I think you should really calm down a little bit.
Peter wrote:
It’s going to be awfully interesting which vaccine “we” will get. The Pfizer one seems ~95% effective and there is good data. The AstraZeneca (“Oxford”) one is ~60% and the 90% figure is supported only by sparse data and looks like a cockup anyway.
I would call it a partial cockup, which can be corrected by an extended trial. Though quoting the higher immunity rate for the non-representative sub-sample is premature.
But even 60% effectiveness is useful if you can roll their vaccine out easily (fridge temperatures) and relatively cheaply.
With say a 60% vaccine take-up that means 36% of the population are immune through the vaccine, and probably 10% of the ‘anti-vaxxers’ are already immune through the virus, so that would give 40% immunity.
Then if mild ‘social distancing’ measures on their own, with no vaccine, could keep R0 under 1.67, that 40% population immunity keeps actual R below 1.
Yes.
However it seems that the need for the extended trial will delay its introduction until “late March” (read: April) so the Pfizer one must be the only game in town right now, for the vaccinations they are talking about in December.
Yesterday’s ‘Times’ quotes ‘the Oxford team’ and ‘ministers’ as saying the UK licence could come before year-end on the existing data, and Astrazeneca’s CEO saying US licensing was unlikely without a further trial. I understand Astrazeneca are already manufacturing it, so the UK availability could be earlier than March/April.
It’s going to be awfully interesting which vaccine “we” will get. The Pfizer one seems ~95% effective and there is good data. The AstraZeneca (“Oxford”) one is ~60% and the 90% figure is supported only by sparse data and looks like a cockup anyway.
It will be interesting to see if people have a choice, or if they are simply told “this is the one available to you”.

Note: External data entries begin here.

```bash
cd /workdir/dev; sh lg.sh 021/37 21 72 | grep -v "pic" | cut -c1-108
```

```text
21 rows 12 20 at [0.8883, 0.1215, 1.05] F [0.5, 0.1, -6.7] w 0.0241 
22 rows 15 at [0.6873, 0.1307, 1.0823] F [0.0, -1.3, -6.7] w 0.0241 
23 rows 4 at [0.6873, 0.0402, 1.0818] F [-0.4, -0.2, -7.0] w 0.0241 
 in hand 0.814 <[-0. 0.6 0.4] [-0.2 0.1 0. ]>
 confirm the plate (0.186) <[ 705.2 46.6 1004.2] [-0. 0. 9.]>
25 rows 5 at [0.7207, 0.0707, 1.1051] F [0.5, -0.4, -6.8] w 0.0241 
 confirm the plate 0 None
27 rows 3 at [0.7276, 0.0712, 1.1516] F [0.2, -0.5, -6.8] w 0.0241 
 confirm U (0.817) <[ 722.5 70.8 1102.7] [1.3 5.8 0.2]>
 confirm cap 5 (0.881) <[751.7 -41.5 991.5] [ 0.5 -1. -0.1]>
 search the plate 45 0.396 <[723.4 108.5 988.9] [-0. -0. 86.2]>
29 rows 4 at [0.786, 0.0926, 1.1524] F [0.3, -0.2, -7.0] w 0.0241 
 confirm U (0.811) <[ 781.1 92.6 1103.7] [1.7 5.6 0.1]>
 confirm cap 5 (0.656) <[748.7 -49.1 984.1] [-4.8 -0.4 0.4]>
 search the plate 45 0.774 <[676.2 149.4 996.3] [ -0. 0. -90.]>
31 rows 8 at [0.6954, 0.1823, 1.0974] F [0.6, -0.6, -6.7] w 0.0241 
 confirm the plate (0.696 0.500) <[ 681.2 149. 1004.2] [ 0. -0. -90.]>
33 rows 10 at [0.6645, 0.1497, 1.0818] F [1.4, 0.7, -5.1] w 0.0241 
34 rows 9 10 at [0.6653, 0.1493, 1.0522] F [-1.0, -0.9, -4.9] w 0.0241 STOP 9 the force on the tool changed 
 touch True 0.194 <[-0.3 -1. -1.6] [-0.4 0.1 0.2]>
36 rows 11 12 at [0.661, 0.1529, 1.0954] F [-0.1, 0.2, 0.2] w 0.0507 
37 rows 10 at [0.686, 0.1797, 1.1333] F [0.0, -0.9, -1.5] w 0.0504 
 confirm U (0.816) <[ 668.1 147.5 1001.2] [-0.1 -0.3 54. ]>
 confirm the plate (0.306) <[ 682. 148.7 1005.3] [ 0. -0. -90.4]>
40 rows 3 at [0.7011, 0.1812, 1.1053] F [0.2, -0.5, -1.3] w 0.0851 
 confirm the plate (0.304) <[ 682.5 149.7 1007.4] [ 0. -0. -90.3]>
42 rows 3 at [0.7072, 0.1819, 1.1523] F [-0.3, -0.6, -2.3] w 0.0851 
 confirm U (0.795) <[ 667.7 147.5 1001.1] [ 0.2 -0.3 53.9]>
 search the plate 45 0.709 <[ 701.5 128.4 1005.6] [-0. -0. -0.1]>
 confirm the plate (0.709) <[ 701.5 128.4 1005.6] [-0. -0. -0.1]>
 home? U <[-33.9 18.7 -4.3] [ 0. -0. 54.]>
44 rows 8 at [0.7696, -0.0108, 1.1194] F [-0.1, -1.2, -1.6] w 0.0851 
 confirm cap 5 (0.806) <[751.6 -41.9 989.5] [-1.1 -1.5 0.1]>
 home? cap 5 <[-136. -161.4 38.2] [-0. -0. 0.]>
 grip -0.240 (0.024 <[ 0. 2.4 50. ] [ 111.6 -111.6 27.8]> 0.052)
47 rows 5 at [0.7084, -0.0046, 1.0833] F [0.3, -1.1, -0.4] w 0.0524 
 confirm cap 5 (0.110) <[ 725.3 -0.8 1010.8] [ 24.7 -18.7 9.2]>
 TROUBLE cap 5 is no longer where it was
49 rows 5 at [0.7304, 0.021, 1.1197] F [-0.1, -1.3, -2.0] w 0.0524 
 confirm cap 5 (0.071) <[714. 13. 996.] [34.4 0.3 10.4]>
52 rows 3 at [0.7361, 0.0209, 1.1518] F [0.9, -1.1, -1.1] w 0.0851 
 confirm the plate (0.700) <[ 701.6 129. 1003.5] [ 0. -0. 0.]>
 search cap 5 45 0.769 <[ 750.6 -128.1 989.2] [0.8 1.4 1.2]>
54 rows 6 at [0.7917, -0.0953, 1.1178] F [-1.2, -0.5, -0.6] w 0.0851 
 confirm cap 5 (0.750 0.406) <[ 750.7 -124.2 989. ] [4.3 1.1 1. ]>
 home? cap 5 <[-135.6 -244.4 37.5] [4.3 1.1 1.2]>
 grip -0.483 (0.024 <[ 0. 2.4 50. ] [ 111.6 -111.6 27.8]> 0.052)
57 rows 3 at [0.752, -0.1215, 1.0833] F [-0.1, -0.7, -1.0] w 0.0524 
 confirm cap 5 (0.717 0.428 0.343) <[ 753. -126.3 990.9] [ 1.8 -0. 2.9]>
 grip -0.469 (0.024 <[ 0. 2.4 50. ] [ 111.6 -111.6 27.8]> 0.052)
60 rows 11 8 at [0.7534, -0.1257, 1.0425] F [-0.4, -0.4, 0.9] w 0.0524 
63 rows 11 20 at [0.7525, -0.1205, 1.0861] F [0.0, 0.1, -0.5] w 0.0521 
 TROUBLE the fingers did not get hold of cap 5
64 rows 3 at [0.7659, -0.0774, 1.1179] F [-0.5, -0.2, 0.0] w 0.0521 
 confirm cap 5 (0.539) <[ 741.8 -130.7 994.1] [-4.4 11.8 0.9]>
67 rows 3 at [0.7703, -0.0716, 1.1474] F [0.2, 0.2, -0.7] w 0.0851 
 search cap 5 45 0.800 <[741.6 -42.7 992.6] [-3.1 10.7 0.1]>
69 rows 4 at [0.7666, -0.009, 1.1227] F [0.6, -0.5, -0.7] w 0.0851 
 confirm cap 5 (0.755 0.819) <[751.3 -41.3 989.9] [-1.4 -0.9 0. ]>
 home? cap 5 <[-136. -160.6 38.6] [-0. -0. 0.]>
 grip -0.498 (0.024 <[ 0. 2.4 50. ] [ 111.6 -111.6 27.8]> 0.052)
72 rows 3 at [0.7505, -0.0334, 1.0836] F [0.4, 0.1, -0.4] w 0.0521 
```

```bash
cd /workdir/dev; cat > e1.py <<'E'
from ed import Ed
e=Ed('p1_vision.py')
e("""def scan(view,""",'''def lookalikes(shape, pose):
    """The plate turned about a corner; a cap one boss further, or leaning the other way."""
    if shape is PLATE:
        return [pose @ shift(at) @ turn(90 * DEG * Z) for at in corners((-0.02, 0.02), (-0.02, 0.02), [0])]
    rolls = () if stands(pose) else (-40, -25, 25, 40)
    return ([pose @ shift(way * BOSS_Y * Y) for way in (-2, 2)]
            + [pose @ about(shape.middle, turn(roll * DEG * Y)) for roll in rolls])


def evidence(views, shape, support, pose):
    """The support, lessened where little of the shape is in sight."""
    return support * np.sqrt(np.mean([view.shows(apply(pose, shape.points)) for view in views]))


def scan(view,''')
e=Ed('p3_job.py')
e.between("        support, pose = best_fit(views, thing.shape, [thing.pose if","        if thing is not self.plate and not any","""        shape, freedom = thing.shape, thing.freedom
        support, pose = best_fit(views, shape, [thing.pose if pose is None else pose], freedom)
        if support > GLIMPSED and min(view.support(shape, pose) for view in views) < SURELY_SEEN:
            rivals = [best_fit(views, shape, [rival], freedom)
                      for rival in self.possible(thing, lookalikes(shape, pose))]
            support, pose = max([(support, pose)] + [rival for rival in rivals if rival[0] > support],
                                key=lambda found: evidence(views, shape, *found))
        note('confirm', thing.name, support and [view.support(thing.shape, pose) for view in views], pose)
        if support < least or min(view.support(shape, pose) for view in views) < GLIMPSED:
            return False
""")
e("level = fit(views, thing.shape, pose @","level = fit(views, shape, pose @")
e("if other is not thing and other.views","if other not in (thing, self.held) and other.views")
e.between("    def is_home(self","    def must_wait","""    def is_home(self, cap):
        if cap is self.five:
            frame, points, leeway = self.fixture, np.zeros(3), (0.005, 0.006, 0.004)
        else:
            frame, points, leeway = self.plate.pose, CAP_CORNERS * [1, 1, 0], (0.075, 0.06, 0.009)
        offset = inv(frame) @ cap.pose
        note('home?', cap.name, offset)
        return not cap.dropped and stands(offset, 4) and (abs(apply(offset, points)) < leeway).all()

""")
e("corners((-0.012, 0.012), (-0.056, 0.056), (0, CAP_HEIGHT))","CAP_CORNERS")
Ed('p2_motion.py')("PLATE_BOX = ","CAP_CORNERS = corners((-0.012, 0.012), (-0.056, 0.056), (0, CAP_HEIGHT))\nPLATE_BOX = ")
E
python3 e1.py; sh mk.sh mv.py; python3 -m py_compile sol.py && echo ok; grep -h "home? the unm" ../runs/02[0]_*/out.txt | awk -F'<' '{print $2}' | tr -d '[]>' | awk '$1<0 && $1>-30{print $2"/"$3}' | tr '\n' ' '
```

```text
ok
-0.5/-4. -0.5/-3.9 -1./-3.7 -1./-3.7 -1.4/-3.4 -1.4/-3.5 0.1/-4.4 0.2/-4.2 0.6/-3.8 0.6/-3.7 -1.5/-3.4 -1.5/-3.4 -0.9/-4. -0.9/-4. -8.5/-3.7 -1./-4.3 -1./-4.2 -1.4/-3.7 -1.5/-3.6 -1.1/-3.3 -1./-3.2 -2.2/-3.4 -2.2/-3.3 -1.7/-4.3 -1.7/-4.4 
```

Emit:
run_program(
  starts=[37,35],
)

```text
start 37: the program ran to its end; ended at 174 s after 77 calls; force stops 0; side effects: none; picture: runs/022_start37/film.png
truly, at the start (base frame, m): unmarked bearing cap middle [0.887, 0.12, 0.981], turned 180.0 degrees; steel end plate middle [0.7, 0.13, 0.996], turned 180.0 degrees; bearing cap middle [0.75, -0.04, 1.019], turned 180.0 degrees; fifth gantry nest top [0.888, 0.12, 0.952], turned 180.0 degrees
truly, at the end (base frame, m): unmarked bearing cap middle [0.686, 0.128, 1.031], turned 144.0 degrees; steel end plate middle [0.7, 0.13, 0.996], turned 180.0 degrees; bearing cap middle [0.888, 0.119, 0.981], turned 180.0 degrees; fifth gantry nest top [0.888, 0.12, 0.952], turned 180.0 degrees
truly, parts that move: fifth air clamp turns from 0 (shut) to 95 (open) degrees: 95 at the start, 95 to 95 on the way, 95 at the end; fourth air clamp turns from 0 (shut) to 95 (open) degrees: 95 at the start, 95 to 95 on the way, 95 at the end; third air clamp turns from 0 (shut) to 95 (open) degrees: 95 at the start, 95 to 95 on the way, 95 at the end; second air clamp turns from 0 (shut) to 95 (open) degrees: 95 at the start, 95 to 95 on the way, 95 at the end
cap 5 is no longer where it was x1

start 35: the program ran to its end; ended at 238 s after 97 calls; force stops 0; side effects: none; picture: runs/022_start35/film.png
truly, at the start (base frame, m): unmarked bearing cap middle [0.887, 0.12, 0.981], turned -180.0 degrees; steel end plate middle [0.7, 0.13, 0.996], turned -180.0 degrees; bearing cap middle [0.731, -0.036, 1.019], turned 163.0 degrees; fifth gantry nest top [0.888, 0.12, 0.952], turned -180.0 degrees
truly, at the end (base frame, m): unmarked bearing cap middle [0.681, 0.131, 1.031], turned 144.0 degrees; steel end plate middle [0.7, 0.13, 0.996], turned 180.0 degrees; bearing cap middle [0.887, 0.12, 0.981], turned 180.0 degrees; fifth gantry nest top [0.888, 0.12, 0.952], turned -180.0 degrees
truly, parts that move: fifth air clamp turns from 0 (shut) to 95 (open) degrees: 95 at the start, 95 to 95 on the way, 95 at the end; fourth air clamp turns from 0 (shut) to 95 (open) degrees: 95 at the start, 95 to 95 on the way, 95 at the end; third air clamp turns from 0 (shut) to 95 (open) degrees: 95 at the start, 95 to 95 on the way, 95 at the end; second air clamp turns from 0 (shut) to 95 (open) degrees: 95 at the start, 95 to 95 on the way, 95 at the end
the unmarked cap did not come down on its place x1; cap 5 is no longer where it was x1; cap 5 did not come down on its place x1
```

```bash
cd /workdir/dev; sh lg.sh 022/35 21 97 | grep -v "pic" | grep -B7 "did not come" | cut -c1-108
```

I can imagine some preferring the Pfizer/BioNtec or Moderna one because of the higher effective rate, and others preferring the Oxford/AstraZeneca one because it is a conventional vaccine and doesn’t use ground breaking technology.
But offering a choice might make the rollout harder to manage.
It’s been stated there won’t be a choice.
Possibly if you wait a bit you may be able to get it privately. PROB100 you will a few months down the road.
60% is not much good really. I can achieve > 99% just by carrying on with my existing lifestyle 
and the only urgent use of a vaccine would be to go up a ski lift, and looking at the likely behaviour there I would want the 95% one and a FFP3 mask!!
In the US, I’ll call around and find the medical facility that’s offering what I want.
We could do a EuroGA group vaccination discount
Peter wrote:
We could do a EuroGA group vaccination discount
You might want to call Putin and see what you get. He is the only one on the (internal) market so far… I know a couple who went home to Moscow to get vaccined… don’t blame them.
60% is totally useless, particularly regarding that it will be very difficult to convince people to actually vaccine themselfs at all. Well, more available for those who do. I just hope that those who refuse will be seregated and prevented from spreading more disease.
Mooney_Driver wrote:
60% is totally useless,
Its more than adequate and perhaps make little difference, since it looks like the RNA vaccines will be much harder to distribute. In the UK they aren’t any longer targeting those that aren’t the most vulnerable first, because its too difficult (yet) to bring the vacinne to them. Instead they are going to vacinne hospital staff first since they can come to the vacinne distribution point.
Minors won’t be offered the vacinne in the first place, if 60% of the most vulnerable can’t get sick, and those they aren’t all that vulnerable, are either vaccinated or have already had it then the risk is vastly reduced, and before long you at around 90% that can’t get sick.